Las críticas y señalamientos hacia cualquier gobierno son y deben ser contundentes. Así funciona el sistema democrático, no hay nada de raro en esto. Quienes están en el poder deben ejercerlo de la mejor manera posible para evitar los señalamientos, para ser contundentes en las respuestas sobre sus decisiones y para librar los ataques de quienes compiten por quitárselo. Por su parte, quienes quieren arrebatar el poder, están obligados a identificar todos los huecos, errores y fallas, con el fin de sacar provecho de ello y presentarse como una mejor opción para solucionarlos.

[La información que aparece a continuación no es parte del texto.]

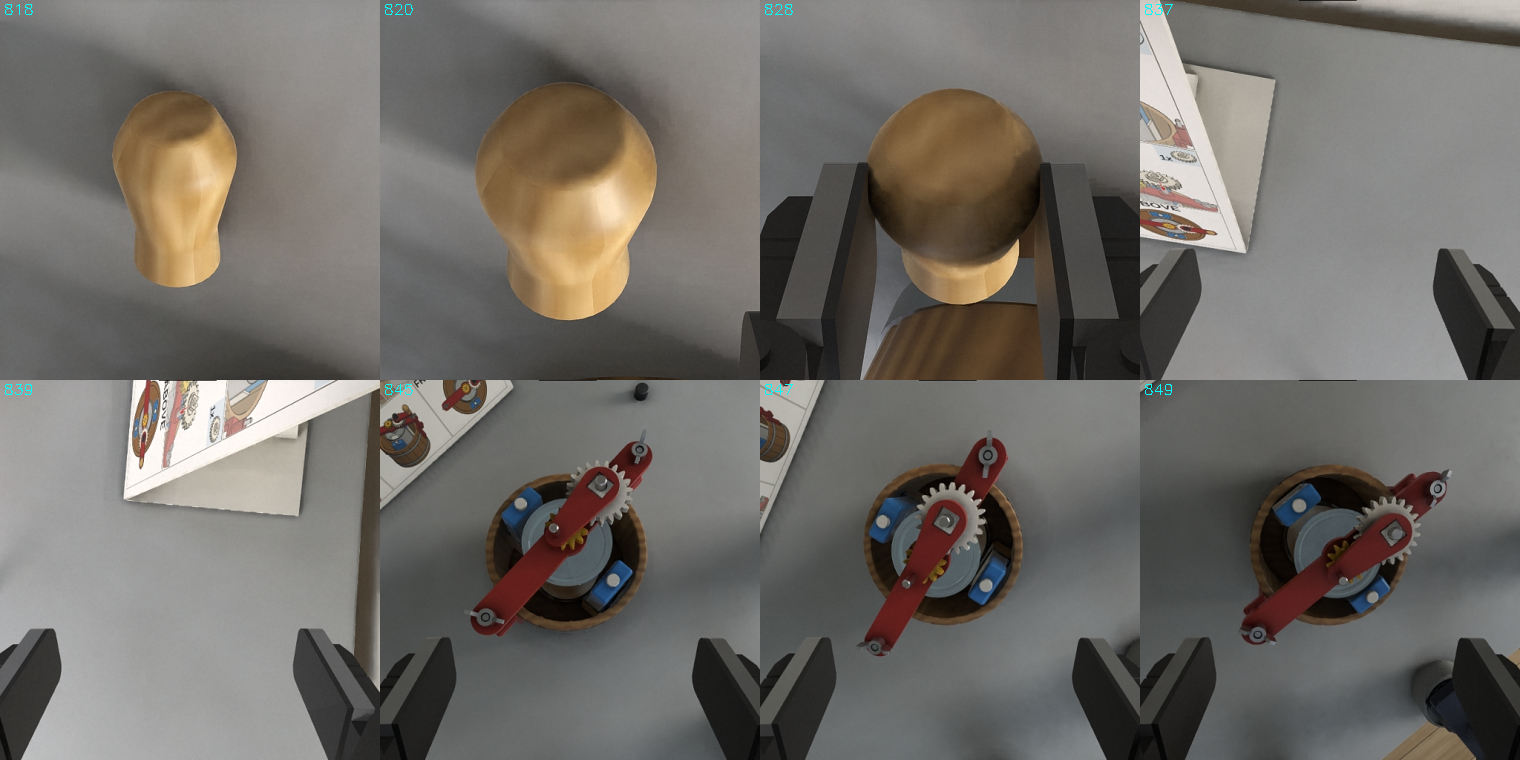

Bajo estas consideraciones, muchas personas no entienden que López Obrador, a 24 meses de estar sentado en la silla, se queje de las críticas a su gobierno, algo que es normal en cualquier democracia. No obstante, tampoco extraña la actitud de AMLO. En un mundo hiperconectado, donde la meta-narrativa y lo simbólico tienen una fuerza sin precedente, mantener la condición de víctima que es atacado por los poderes fácticos, tales como los medios o los empresarios, sigue siendo rentable. En no pocas ocasiones ha dicho “soy el presidente que más han atacado los medios en toda la historia del país”. El simple hecho de decirlo, lo pone en esa condición. El simple hecho de escucharlo, hace que millones de personas así lo crean y perciban.
Sirvan estas consideraciones, pues en el informe del martes pasado, tuvimos una repetición de lo que hemos visto desde que el presidente tomó protesta. Por un lado, la defensa a ultranza de todo lo realizado; nulo espacio para la autocrítica. Por el otro, el ataque también desmedido contra lo que se ha hecho o se ha dejado de hacer; ningún espacio para el reconocer que haya algo bueno.